Recycling of the free FcRn is included and indeed not correctly depicted in the figure i posted. However, internalization of the Drug-FcRn complex is not. It seems this was omitted as the FcRn module was not forseen to be used for pH7-FcRn binders (they were also not part of the validation data set).

Assuming a significant fraction of FcRn on the membrane is bound to drug and the internalization rate is the same as for the unbound FcRn this could have consequences for molecules binding at pH7.

wilbertdew commented 4 years ago

Thanks @StephanSchaller that helps a lot! And we probably cannot implement it ourselves as only passive transport is possible, as indicated by @prvmalik

StephanSchaller commented 4 years ago

@wilbertdew , I am not sure if maybe @prvmalik meant sth. else but within MoBi this could be implemented by simply substracting the missing term from the exocytosis transport reaction for the Drug-FcRn complex as I described above:

In MoBi you could substract the [extracellular mAb-FcRn complex] x kint term from the existing formula in the NetMassTransfer_EndosomalToInt/Pls_FcRn_Complex trannsports (be sure to use "TARGET|MOLECULE|Concentration" and just be aware you might need to reduce K_uptake ("..|Rate constant for endosomal uptake") accordingly).

prvmalik commented 4 years ago

Yes, I trust that it will be able to be done as Stephan has described. What I meant was that it's more complicated in Mobi because you have to use the 'Passive Transport' building blocks (this is their name, not necessarily meaning passive transport literally).

prvmalik commented 4 years ago

@prvmalik you might have mixed up [extracellular mAb-FcRn complex] x kint and [extracellular mAb-FcRn complex] x krec in your drawing above.

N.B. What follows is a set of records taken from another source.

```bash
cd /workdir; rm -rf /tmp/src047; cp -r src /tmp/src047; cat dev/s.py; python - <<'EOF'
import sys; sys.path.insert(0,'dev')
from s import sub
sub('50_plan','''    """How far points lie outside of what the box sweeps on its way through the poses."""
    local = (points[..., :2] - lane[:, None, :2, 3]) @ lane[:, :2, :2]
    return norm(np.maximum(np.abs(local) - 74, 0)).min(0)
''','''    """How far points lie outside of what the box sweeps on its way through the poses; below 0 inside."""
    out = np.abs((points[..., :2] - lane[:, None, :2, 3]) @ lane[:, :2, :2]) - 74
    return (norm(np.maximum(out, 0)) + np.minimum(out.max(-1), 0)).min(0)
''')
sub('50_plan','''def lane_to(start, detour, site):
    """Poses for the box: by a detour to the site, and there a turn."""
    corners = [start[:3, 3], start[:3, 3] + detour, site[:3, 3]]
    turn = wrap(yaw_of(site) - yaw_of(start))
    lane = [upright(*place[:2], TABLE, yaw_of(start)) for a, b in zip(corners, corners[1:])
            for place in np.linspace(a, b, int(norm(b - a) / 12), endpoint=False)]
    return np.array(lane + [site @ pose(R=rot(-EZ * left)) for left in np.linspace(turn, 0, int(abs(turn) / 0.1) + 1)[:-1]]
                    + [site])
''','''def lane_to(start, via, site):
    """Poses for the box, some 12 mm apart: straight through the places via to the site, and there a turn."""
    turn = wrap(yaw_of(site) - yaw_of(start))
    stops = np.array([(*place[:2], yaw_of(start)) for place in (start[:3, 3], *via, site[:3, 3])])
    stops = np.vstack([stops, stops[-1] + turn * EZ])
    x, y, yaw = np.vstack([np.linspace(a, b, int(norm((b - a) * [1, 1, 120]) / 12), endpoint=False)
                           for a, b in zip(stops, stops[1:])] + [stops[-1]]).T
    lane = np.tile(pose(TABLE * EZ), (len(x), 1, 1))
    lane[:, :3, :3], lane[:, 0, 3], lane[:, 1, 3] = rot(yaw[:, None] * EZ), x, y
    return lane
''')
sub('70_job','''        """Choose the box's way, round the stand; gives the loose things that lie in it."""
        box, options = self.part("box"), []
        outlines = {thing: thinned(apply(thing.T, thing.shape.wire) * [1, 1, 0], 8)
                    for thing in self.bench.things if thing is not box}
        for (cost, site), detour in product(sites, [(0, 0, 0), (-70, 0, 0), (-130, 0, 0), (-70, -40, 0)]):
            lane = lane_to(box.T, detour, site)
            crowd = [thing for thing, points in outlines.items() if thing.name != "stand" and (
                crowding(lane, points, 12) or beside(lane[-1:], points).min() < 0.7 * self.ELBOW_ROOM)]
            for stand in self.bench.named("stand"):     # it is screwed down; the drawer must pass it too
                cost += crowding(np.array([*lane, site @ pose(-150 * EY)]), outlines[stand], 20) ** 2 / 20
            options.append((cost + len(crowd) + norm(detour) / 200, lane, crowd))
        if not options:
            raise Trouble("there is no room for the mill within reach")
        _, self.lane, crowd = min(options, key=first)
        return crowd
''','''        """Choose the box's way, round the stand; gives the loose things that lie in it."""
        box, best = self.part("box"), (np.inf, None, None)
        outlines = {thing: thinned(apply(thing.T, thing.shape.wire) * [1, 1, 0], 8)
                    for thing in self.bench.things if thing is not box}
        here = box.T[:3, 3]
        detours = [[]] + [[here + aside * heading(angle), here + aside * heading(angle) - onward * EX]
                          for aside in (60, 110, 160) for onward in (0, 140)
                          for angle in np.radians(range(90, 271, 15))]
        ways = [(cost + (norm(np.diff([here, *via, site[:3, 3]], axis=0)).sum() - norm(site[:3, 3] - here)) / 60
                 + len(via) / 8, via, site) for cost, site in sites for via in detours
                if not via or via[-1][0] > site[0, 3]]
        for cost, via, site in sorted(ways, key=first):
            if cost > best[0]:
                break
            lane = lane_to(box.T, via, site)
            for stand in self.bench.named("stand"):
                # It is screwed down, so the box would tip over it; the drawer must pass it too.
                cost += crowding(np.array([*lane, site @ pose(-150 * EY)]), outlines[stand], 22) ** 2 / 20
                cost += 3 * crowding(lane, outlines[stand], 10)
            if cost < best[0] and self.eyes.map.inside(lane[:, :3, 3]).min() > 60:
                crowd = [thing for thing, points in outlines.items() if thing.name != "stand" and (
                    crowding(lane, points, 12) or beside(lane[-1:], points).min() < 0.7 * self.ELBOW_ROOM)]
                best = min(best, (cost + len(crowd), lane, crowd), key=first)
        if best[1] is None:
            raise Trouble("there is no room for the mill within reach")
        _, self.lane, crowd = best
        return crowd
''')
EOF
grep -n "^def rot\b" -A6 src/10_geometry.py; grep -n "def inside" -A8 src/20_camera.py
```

Yes it will take some finessing in Mobi to get mass balance correct

StephanSchaller commented 4 years ago

@wilbertdew , how did you solve your issue in the end? Thanks, Stephan

wilbertdew commented 4 years ago

Hi @StephanSchaller,

I am still working on it when I have time, but it seems I can include bidirectional transport for each molecule by extending the selection of molecules of each monodirectional transport that is already present in the model. It is a bit of work to recalculate the parameter values from the original model and I am documenting all steps so hopefully I can share my solution in more detail soon. Best,

Wilbert

StephanSchaller commented 4 years ago

Hi @wilbertdew , thanks. Good luck and looking forward to hearing how your solution will work.

Best, Stephan

wilbertdew commented 1 year ago

Hey everyone,

The discussion on this forum helped me a lot to properly look into it and work on a solution for the identified problem. The results are now documented and published, you can find a view-only link with model files here. We will make the model files available on GitHub as well. Feel free to comment, question or discuss this further. @msevestre Maybe this can be moved to a discussion also to make it more easy to find back?